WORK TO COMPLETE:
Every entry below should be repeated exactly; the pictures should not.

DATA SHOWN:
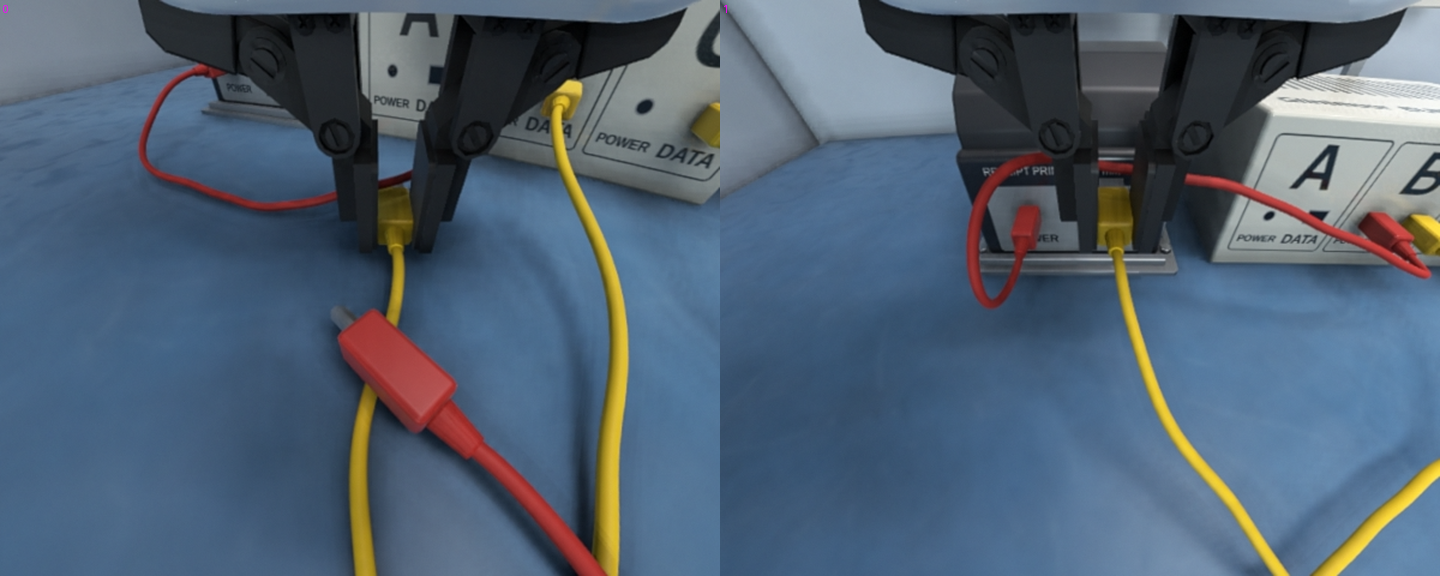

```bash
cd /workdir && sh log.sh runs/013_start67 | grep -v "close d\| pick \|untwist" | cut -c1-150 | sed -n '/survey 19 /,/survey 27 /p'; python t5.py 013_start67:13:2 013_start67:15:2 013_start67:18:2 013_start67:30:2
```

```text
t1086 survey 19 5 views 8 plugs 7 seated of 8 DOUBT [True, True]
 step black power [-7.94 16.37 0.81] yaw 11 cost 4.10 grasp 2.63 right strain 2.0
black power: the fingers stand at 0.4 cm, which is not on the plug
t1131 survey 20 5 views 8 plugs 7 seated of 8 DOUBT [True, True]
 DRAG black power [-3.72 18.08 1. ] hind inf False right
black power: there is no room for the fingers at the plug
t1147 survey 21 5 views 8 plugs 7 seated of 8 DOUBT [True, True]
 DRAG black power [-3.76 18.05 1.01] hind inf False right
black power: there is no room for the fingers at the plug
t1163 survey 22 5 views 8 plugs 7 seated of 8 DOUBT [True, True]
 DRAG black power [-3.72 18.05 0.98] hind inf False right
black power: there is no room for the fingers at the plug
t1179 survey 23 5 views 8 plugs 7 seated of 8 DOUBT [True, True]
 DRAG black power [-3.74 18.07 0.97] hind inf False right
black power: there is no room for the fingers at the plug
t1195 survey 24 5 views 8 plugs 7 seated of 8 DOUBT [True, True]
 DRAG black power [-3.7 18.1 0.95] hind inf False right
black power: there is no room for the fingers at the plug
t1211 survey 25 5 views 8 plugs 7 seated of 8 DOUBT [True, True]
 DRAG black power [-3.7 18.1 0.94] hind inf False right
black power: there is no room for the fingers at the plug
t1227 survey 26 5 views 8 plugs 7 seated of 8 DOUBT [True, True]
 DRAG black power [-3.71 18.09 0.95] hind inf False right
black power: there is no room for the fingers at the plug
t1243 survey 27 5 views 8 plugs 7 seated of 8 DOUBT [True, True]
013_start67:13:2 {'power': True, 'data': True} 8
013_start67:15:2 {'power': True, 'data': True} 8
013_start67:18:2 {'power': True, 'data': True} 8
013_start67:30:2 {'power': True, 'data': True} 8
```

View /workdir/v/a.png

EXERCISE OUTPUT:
```bash
cd /workdir && sh log.sh runs/013_start67 | grep -v "close d\| pick \|untwist" | cut -c1-150 | sed -n '/survey 19 /,/survey 27 /p'; python t5.py 013_start67:13:2 013_start67:15:2 013_start67:18:2 013_start67:30:2
```

```text
t1086 survey 19 5 views 8 plugs 7 seated of 8 DOUBT [True, True]
 step black power [-7.94 16.37 0.81] yaw 11 cost 4.10 grasp 2.63 right strain 2.0
black power: the fingers stand at 0.4 cm, which is not on the plug
t1131 survey 20 5 views 8 plugs 7 seated of 8 DOUBT [True, True]
 DRAG black power [-3.72 18.08 1. ] hind inf False right
black power: there is no room for the fingers at the plug
t1147 survey 21 5 views 8 plugs 7 seated of 8 DOUBT [True, True]
 DRAG black power [-3.76 18.05 1.01] hind inf False right
black power: there is no room for the fingers at the plug
t1163 survey 22 5 views 8 plugs 7 seated of 8 DOUBT [True, True]
 DRAG black power [-3.72 18.05 0.98] hind inf False right
black power: there is no room for the fingers at the plug
t1179 survey 23 5 views 8 plugs 7 seated of 8 DOUBT [True, True]
 DRAG black power [-3.74 18.07 0.97] hind inf False right
black power: there is no room for the fingers at the plug
t1195 survey 24 5 views 8 plugs 7 seated of 8 DOUBT [True, True]
 DRAG black power [-3.7 18.1 0.95] hind inf False right
black power: there is no room for the fingers at the plug
t1211 survey 25 5 views 8 plugs 7 seated of 8 DOUBT [True, True]
 DRAG black power [-3.7 18.1 0.94] hind inf False right
black power: there is no room for the fingers at the plug
t1227 survey 26 5 views 8 plugs 7 seated of 8 DOUBT [True, True]
 DRAG black power [-3.71 18.09 0.95] hind inf False right
black power: there is no room for the fingers at the plug
t1243 survey 27 5 views 8 plugs 7 seated of 8 DOUBT [True, True]
013_start67:13:2 {'power': True, 'data': True} 8
013_start67:15:2 {'power': True, 'data': True} 8
013_start67:18:2 {'power': True, 'data': True} 8
013_start67:30:2 {'power': True, 'data': True} 8
```

View /workdir/v/a.png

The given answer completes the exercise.